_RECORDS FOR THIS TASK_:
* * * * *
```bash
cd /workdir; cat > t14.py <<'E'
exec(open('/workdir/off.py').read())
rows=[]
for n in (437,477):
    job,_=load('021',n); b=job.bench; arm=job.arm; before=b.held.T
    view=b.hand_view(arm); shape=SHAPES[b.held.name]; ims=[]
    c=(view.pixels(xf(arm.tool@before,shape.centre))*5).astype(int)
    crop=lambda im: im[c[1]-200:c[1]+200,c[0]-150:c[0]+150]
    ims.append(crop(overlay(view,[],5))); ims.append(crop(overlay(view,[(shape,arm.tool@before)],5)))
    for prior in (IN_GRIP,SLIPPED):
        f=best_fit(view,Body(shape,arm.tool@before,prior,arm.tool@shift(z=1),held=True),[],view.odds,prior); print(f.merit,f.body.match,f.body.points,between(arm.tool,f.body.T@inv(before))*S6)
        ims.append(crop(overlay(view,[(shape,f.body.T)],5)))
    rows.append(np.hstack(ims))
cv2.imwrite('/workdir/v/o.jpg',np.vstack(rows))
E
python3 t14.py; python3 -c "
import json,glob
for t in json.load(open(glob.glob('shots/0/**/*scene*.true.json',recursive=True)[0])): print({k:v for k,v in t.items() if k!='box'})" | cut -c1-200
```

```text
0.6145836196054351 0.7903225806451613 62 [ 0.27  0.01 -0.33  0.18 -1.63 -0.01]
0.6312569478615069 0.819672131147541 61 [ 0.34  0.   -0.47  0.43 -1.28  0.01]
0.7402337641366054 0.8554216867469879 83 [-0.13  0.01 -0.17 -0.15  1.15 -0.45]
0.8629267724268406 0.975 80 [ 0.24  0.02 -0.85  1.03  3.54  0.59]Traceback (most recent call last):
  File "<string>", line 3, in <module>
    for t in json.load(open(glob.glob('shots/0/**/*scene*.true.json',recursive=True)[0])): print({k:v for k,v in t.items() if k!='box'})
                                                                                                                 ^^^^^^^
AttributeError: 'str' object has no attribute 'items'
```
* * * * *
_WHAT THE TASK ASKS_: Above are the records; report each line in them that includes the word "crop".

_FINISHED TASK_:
    crop=lambda im: im[c[1]-200:c[1]+200,c[0]-150:c[0]+150]
    ims.append(crop(overlay(view,[],5))); ims.append(crop(overlay(view,[(shape,arm.tool@before)],5)))
        ims.append(crop(overlay(view,[(shape,f.body.T)],5)))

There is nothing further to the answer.